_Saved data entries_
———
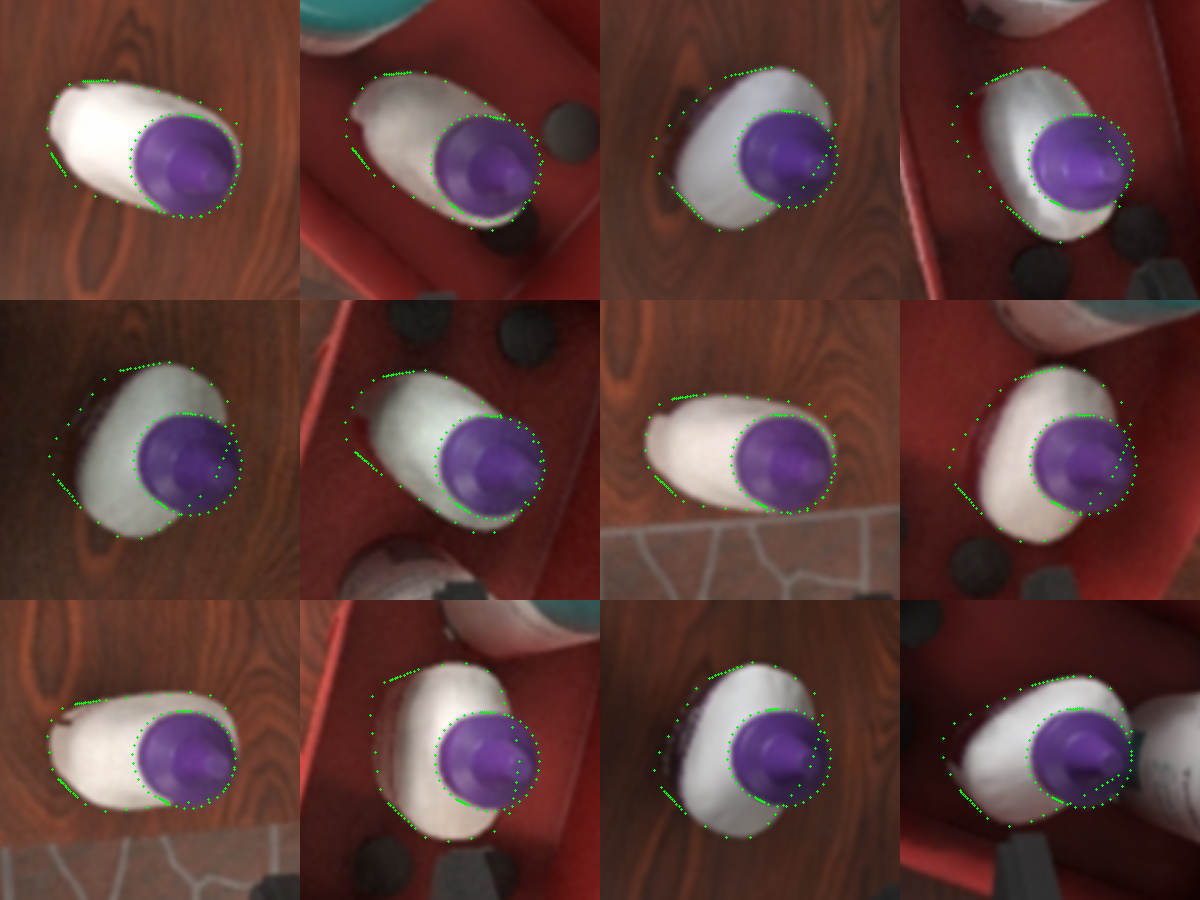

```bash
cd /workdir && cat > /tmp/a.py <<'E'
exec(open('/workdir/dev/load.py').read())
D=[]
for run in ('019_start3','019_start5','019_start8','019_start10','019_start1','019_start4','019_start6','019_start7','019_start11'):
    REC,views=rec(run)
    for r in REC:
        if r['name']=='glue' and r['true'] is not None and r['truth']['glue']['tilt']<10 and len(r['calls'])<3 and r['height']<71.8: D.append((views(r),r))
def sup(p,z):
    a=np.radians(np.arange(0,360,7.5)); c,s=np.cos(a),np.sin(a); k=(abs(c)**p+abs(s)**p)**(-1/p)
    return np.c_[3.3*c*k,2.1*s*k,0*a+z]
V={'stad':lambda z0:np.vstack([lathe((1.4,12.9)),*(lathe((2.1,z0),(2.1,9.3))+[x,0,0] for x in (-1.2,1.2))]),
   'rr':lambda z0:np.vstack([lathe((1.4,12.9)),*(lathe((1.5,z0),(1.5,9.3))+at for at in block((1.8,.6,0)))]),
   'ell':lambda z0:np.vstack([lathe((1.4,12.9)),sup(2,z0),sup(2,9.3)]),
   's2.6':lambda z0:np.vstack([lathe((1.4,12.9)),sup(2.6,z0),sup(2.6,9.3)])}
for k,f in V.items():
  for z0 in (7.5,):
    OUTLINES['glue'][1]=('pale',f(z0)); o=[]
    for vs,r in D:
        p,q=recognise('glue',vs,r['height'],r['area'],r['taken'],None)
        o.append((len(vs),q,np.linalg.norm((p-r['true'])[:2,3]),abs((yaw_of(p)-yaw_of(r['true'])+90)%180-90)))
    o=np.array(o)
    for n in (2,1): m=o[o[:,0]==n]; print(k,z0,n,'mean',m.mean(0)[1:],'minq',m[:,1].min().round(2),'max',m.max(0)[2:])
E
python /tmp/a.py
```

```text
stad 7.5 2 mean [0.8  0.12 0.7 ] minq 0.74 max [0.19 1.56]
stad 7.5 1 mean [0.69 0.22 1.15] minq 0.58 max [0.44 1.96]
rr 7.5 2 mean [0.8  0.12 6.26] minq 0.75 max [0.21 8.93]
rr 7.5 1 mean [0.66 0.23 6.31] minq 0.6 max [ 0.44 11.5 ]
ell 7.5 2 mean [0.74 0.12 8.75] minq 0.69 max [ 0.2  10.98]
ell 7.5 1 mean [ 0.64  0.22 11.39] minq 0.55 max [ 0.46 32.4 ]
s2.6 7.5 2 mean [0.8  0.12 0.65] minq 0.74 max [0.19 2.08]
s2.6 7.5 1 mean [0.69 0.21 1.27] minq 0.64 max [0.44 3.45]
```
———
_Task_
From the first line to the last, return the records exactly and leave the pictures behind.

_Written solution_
```bash
cd /workdir && cat > /tmp/a.py <<'E'
exec(open('/workdir/dev/load.py').read())
D=[]
for run in ('019_start3','019_start5','019_start8','019_start10','019_start1','019_start4','019_start6','019_start7','019_start11'):
    REC,views=rec(run)
    for r in REC:
        if r['name']=='glue' and r['true'] is not None and r['truth']['glue']['tilt']<10 and len(r['calls'])<3 and r['height']<71.8: D.append((views(r),r))
def sup(p,z):
    a=np.radians(np.arange(0,360,7.5)); c,s=np.cos(a),np.sin(a); k=(abs(c)**p+abs(s)**p)**(-1/p)
    return np.c_[3.3*c*k,2.1*s*k,0*a+z]
V={'stad':lambda z0:np.vstack([lathe((1.4,12.9)),*(lathe((2.1,z0),(2.1,9.3))+[x,0,0] for x in (-1.2,1.2))]),
   'rr':lambda z0:np.vstack([lathe((1.4,12.9)),*(lathe((1.5,z0),(1.5,9.3))+at for at in block((1.8,.6,0)))]),
   'ell':lambda z0:np.vstack([lathe((1.4,12.9)),sup(2,z0),sup(2,9.3)]),
   's2.6':lambda z0:np.vstack([lathe((1.4,12.9)),sup(2.6,z0),sup(2.6,9.3)])}
for k,f in V.items():
  for z0 in (7.5,):
    OUTLINES['glue'][1]=('pale',f(z0)); o=[]
    for vs,r in D:
        p,q=recognise('glue',vs,r['height'],r['area'],r['taken'],None)
        o.append((len(vs),q,np.linalg.norm((p-r['true'])[:2,3]),abs((yaw_of(p)-yaw_of(r['true'])+90)%180-90)))
    o=np.array(o)
    for n in (2,1): m=o[o[:,0]==n]; print(k,z0,n,'mean',m.mean(0)[1:],'minq',m[:,1].min().round(2),'max',m.max(0)[2:])
E
python /tmp/a.py
```

```text
stad 7.5 2 mean [0.8  0.12 0.7 ] minq 0.74 max [0.19 1.56]
stad 7.5 1 mean [0.69 0.22 1.15] minq 0.58 max [0.44 1.96]
rr 7.5 2 mean [0.8  0.12 6.26] minq 0.75 max [0.21 8.93]
rr 7.5 1 mean [0.66 0.23 6.31] minq 0.6 max [ 0.44 11.5 ]
ell 7.5 2 mean [0.74 0.12 8.75] minq 0.69 max [ 0.2  10.98]
ell 7.5 1 mean [ 0.64  0.22 11.39] minq 0.55 max [ 0.46 32.4 ]
s2.6 7.5 2 mean [0.8  0.12 0.65] minq 0.74 max [0.19 2.08]
s2.6 7.5 1 mean [0.69 0.21 1.27] minq 0.64 max [0.44 3.45]
```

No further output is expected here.